Re: Questions about Axiom of Choice

In article <4m5ne3F4l60dU1@xxxxxxxxxxxxxx>,
=?ISO-8859-1?Q?Jos=E9_Carlos_Santos?= <jcsantos@xxxxxxxx> wrote:
On 05-09-2006 17:25, agapito6314@xxxxxxx wrote:

My favorite is the Banach-Tarski paradox: it is possible to take
the unit ball (i.e. radius 1) in three dimensional euclidean space,
divide it into a finite number of pieces, move those pieces around
via rigid motions (i.e. translations and rotations), and re-assemble
them into a ball of radius 2.

Thank you and everyone who replied. This is a really dumb question but
is it not possible to prove or disprove this physically? That is we
can construct a solid unit radius ball, cut it up into a finite number
of pieces (according to some procedure) and produce the new (solid?)
bigger ball? Thanks again.

No, we can't do that. Each finite piece has a certain volume and the
sum of these volumes will be the volume of the original sphere.
Therefore, any new ball that we can build will have the same volume as
the original one; in particular, it will have the same size.

This assumes that the pieces have volumes.
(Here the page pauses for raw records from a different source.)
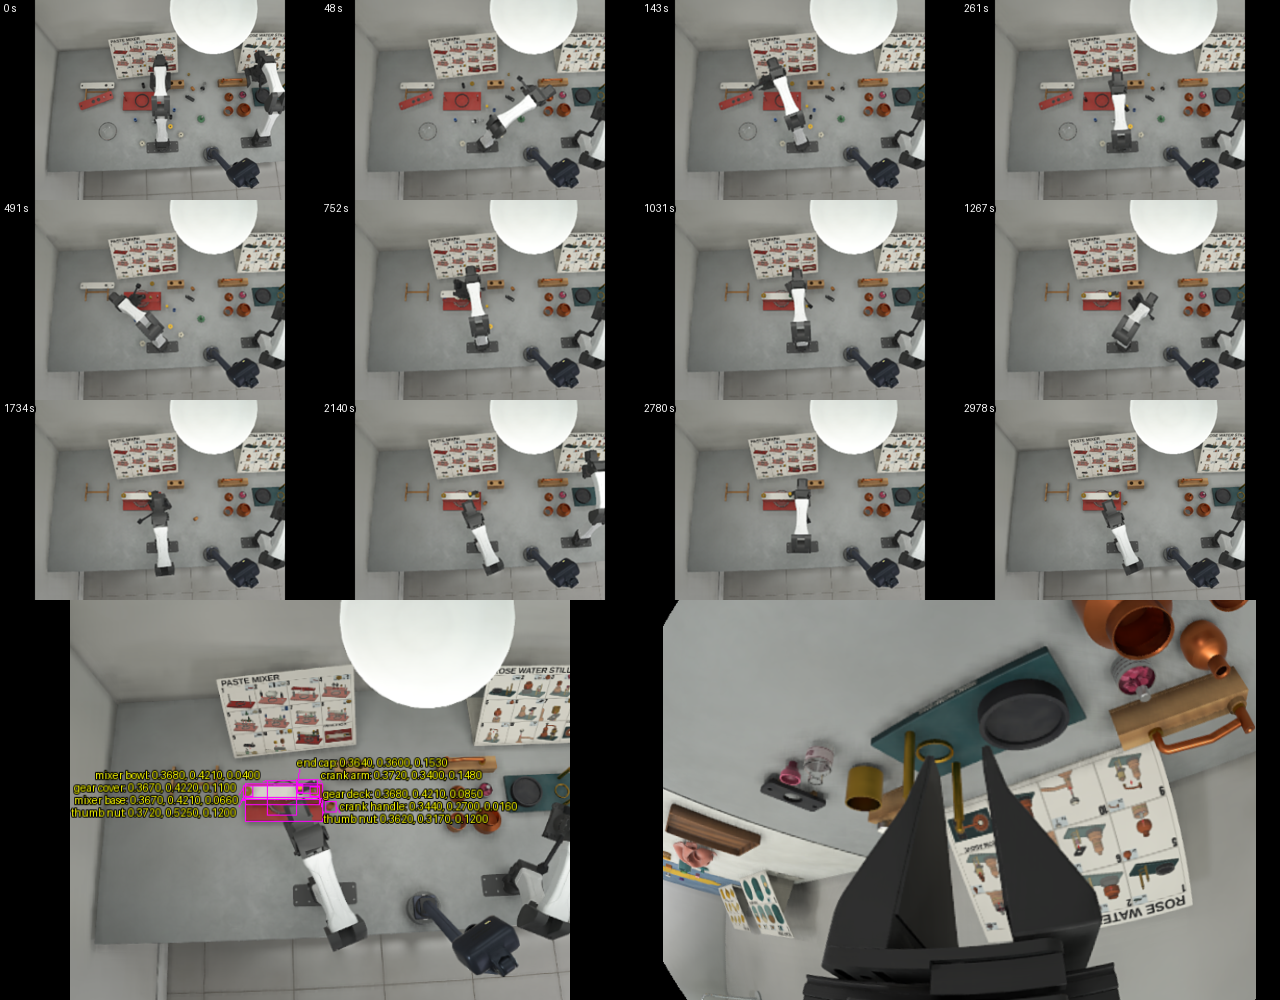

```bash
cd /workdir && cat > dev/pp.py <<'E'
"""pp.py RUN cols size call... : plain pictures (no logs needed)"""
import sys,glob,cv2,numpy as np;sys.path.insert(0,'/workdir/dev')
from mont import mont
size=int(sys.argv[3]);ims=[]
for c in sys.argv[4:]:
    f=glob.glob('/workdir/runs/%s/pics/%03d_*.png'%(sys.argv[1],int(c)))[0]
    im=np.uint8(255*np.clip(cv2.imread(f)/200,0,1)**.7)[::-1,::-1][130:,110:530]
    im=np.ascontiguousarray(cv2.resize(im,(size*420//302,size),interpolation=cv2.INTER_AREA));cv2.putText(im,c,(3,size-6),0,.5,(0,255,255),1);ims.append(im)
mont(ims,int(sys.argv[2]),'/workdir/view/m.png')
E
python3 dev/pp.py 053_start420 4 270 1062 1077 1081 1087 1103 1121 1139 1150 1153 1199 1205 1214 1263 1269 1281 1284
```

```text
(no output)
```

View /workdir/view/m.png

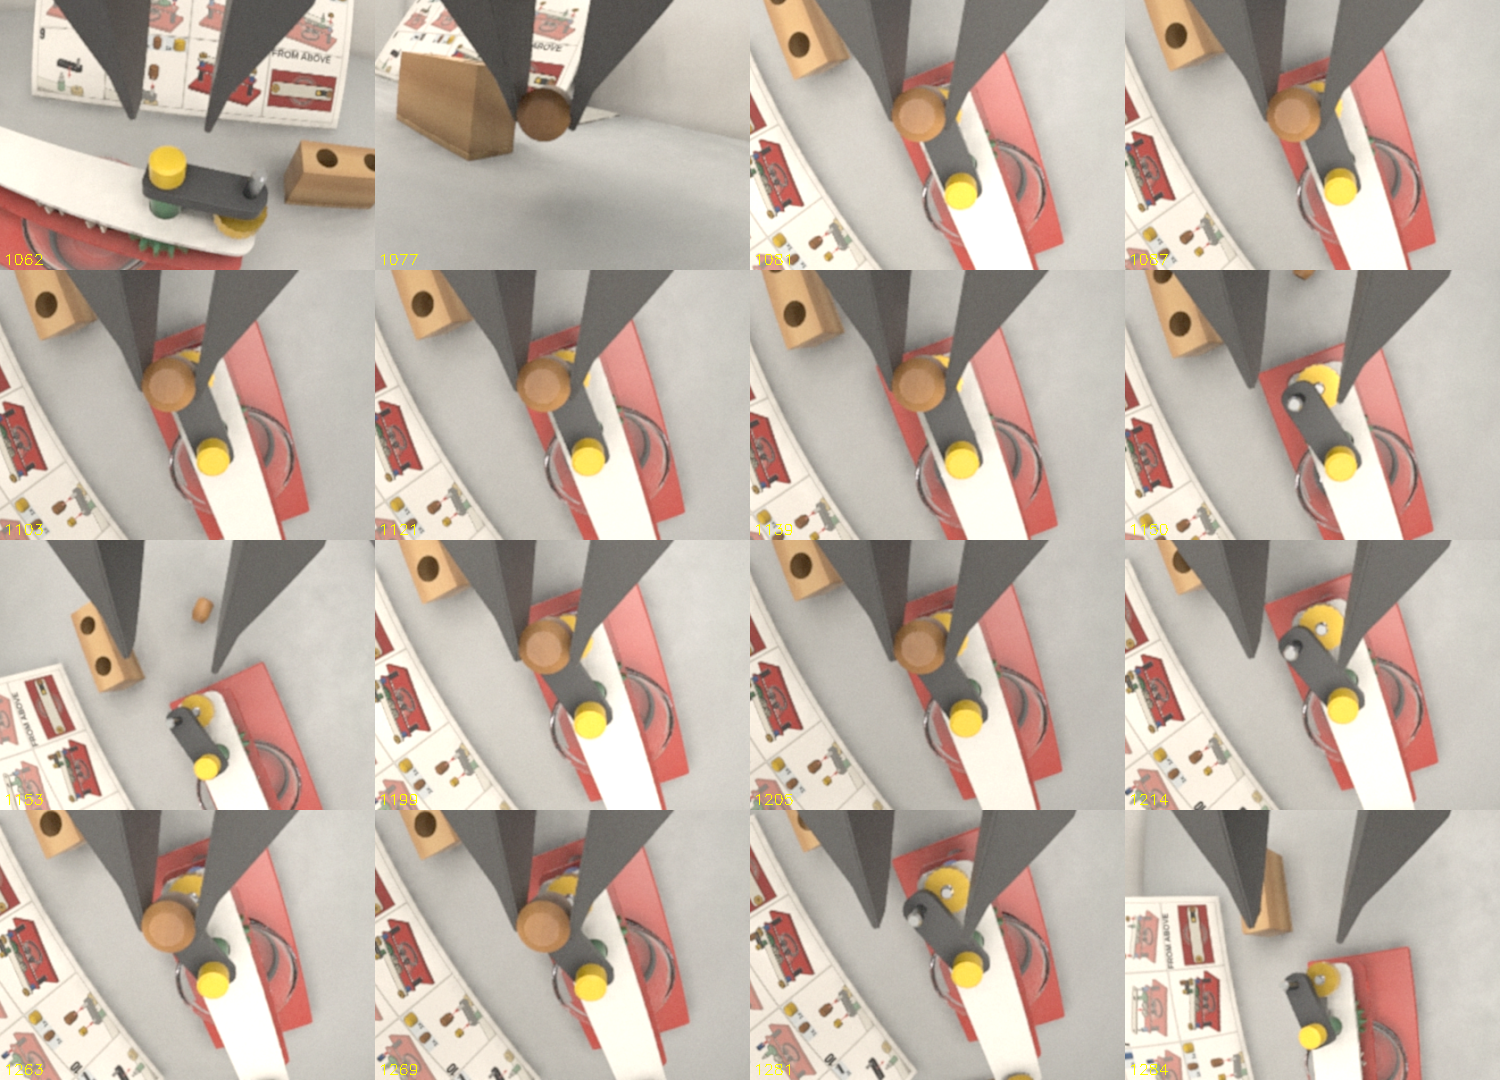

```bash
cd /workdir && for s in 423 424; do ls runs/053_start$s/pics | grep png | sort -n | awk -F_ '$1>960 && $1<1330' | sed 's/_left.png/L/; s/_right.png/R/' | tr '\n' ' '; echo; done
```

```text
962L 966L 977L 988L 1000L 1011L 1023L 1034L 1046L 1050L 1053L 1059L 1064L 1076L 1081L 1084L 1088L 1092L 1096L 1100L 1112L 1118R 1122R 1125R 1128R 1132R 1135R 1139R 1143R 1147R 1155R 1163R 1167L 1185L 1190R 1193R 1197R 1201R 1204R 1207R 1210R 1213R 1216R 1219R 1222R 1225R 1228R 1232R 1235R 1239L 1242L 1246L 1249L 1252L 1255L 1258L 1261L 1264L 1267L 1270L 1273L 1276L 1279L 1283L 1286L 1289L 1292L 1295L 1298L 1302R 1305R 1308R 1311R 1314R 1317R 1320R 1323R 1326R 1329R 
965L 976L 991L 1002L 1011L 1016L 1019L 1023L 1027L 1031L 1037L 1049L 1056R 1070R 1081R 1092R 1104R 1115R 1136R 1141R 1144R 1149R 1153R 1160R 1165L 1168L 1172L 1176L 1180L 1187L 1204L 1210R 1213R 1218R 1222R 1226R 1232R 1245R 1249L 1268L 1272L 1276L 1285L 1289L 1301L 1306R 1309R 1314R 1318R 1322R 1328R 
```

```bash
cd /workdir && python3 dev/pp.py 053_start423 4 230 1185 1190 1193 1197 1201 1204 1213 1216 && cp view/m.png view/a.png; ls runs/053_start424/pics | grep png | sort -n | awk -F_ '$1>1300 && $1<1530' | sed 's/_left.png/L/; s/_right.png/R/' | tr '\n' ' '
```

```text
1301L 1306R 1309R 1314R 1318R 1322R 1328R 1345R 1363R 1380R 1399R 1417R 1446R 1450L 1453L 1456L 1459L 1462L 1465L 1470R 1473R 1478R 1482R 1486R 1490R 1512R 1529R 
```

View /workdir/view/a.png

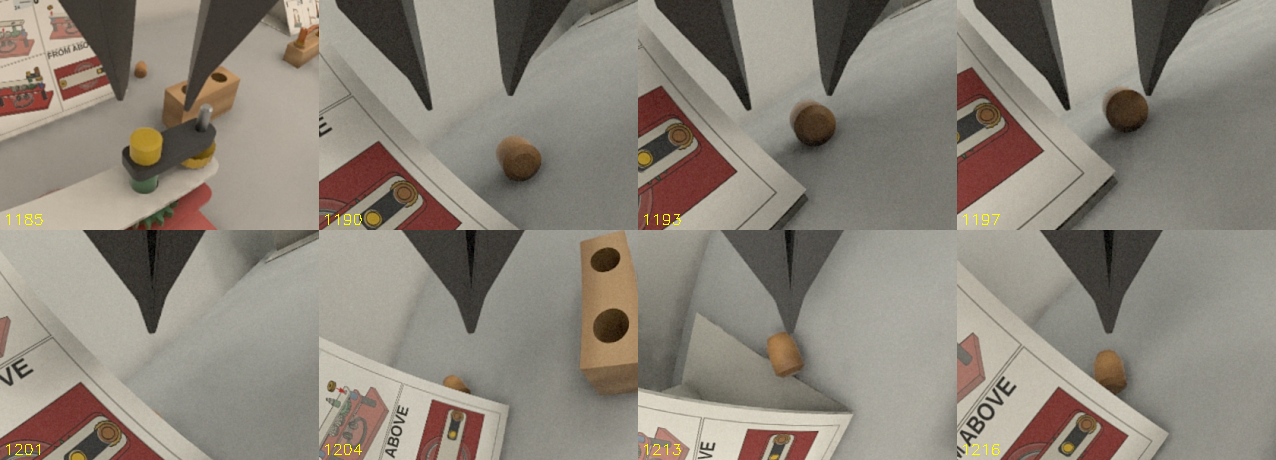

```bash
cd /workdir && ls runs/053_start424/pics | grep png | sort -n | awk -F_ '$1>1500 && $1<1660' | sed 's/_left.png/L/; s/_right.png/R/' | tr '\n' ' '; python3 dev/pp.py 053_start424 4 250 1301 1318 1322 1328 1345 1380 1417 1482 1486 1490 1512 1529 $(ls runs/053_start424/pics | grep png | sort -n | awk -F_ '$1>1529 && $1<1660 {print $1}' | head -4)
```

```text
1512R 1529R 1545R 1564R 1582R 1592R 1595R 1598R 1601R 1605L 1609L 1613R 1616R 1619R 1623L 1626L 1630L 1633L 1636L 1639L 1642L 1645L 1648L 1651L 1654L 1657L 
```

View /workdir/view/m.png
Before
Banach-Tarski, the question was open whether there was
a finitely additive extension of volume to all sets,
invariant under rotation and translation, just as there
is a finitely additive extension of area in the place
with those properties. As we now know, this is equivalent
to the group of rotations being amenable.
--
This address is for information only. I do not claim that these views
are those of the Statistics Department or of Purdue University.
Herman Rubin, Department of Statistics, Purdue University
hrubin@xxxxxxxxxxxxxxx Phone: (765)494-6054 FAX: (765)494-0558
.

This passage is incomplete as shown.